The prospective study looked at a gene called MGMT in tumours removed from 833 glioblastoma patients. It showed that when the gene promoter is altered by a chemical change called methylation, patients respond better to treatment.
"We show that MGMT methylation represents a new genetic test that can predict clinical outcomes in glioblastoma patients who have been treated with radiation combined with the chemotherapeutic drug temozolomide," says co-author Dr. Arnab Chakravarti, chair and professor of Radiation Oncology and co-director of the brain tumour program at the Ohio State University Comprehensive Cancer Centre - Arthur G. James Comprehensive Cancer Centre and Richard J. Solove Research Institute (OSUCCC - James).
"Clearly, all glioblastomas are not the same. Rather, they are a collection of different molecular and genetic entities that behave uniquely and require personalised treatment," says Chakravarti, who is the translational-research study chair for the study.
Principal investigator Dr. Mark Gilbert, professor of neuro-oncology at M.D. Anderson Cancer Centre, will present the research June 5, 2011, at the 2011 American Society of Clinical Oncology annual meeting in Chicago. It comes from a prospective international phase III clinical trial sponsored by the Radiation Therapy Oncology Group (RTOG).
"Our study confirms the prognostic significance of MGMT gene methylation and demonstrates the feasibility of prospective tumour-tissue collection, molecular stratification and collection of patient outcomes in a large transatlantic intergroup trial," Gilbert says.
A tentative indication that MGMT methylation status might have prognostic importance emerged from an earlier retrospective study sponsored by the European Organisation for Research and Treatment of Cancer (EORTC).
The current study (RTOG 0525) validates that finding. Patients with tumours carrying the methylated gene had an overall survival of 21 months versus 14 months for those with the unmethylated gene. The difference in progression-free survival - the period after treatment during which cancer does not worsen - was 8.7 months and 5.7 months for methylated versus unmethylated tumours respectively. The narrow difference, Chakravarti says, indicates that patients with the methylated gene had slower growing tumours.

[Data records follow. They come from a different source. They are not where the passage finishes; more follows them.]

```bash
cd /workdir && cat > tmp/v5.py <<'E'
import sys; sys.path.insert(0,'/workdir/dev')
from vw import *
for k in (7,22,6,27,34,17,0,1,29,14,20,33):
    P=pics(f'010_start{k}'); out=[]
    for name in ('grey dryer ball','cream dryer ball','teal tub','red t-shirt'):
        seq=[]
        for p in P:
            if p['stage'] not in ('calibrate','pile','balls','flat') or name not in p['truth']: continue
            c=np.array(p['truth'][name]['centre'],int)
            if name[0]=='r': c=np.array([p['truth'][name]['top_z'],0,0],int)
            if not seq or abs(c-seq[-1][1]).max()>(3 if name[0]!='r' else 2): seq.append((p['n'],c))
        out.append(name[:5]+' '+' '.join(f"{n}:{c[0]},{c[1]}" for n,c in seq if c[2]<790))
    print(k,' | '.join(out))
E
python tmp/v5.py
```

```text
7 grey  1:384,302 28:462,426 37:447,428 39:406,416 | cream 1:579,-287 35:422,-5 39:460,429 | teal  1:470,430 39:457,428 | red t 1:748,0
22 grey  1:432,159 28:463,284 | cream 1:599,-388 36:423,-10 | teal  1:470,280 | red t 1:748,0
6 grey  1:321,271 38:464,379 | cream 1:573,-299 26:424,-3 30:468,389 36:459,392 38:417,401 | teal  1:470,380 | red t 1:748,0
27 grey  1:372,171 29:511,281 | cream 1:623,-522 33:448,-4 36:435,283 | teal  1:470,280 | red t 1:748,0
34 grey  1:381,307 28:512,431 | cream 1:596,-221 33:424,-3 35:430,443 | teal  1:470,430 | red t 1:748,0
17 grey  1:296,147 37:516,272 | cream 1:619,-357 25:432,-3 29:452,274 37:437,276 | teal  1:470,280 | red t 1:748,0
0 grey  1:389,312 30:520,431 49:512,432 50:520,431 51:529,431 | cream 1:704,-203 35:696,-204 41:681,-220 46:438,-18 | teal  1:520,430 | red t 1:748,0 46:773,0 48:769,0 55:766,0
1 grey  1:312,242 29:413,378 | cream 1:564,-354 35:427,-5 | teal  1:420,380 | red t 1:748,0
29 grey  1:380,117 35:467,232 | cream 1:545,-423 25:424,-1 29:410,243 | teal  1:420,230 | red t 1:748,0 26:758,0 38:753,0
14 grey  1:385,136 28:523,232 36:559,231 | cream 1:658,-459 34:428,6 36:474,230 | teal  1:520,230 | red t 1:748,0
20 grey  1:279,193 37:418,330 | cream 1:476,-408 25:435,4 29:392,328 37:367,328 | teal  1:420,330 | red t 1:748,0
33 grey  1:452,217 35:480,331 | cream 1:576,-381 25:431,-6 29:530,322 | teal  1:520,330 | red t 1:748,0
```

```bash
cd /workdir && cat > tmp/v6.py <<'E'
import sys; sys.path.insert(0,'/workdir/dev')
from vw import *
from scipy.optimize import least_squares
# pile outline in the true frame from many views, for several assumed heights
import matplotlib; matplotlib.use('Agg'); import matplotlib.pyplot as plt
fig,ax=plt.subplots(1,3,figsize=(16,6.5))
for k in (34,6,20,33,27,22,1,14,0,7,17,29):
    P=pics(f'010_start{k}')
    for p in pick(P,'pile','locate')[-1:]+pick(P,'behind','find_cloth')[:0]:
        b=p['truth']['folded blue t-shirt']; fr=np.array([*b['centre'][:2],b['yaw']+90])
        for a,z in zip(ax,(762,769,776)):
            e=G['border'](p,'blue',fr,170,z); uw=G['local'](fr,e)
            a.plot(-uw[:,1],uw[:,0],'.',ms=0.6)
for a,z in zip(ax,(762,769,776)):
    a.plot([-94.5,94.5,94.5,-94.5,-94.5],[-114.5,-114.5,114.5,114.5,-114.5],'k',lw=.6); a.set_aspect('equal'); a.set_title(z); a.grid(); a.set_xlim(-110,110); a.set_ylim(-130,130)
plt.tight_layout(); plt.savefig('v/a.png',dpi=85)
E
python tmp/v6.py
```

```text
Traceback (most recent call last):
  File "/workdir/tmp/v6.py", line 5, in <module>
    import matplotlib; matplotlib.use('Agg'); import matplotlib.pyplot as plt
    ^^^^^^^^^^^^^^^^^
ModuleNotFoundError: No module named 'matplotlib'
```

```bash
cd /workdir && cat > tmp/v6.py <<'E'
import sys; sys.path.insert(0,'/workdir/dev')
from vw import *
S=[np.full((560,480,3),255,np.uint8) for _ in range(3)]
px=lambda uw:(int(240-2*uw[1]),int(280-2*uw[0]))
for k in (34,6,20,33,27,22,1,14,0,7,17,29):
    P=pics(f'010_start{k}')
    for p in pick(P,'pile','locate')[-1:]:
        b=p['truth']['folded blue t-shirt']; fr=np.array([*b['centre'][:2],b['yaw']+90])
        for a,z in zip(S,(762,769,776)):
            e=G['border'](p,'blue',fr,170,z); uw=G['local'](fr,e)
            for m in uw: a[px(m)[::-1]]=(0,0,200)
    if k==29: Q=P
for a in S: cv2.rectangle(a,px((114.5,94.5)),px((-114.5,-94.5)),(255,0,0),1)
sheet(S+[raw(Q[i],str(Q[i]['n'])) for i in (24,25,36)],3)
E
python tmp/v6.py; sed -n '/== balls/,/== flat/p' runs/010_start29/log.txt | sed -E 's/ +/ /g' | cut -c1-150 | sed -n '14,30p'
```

About 18 500 new cases of glioblastoma multiforme are expected annually in the US, and 12 760 Americans are expected to die of the disease. Symptoms often include headache, seizures and motor or sensory changes. A brain scan detects the tumour. After a surgeon removes the tumour, it can be tested for MGMT methylation.
"Patients with the methylated gene could receive the standard treatment, radiation therapy plus the chemotherapeutic drug temozolomide," Chakravarti says. "Those with an unmethylated gene might receive an experimental treatment through a clinical trial."
Research is now needed, he says, to learn whether MGMT contributes directly to tumour aggressiveness, or whether it is just an indicator of other changes that cause tumour aggressiveness. "If the gene itself helps cause aggressive disease, MGMT or related DNA repair pathways might be important targets for novel therapies," Chakravarti says.
Funding from the National Cancer Institute supported this research.
The Ohio State University Comprehensive Cancer Centre - Arthur G. James Cancer Hospital and Richard J. Solove Research Institute (http://cancer.osu.edu) is one of only 40 Comprehensive Cancer Centres in the United States designated by the National Cancer Institute. Ranked by US News & World Report among the top cancer hospitals in the nation, The James is the 205-bed adult patient-care component of the cancer program at The Ohio State University. The OSUCCC-James is one of only seven programs in the country funded by the NCI to conduct both Phase I and Phase II clinical trials.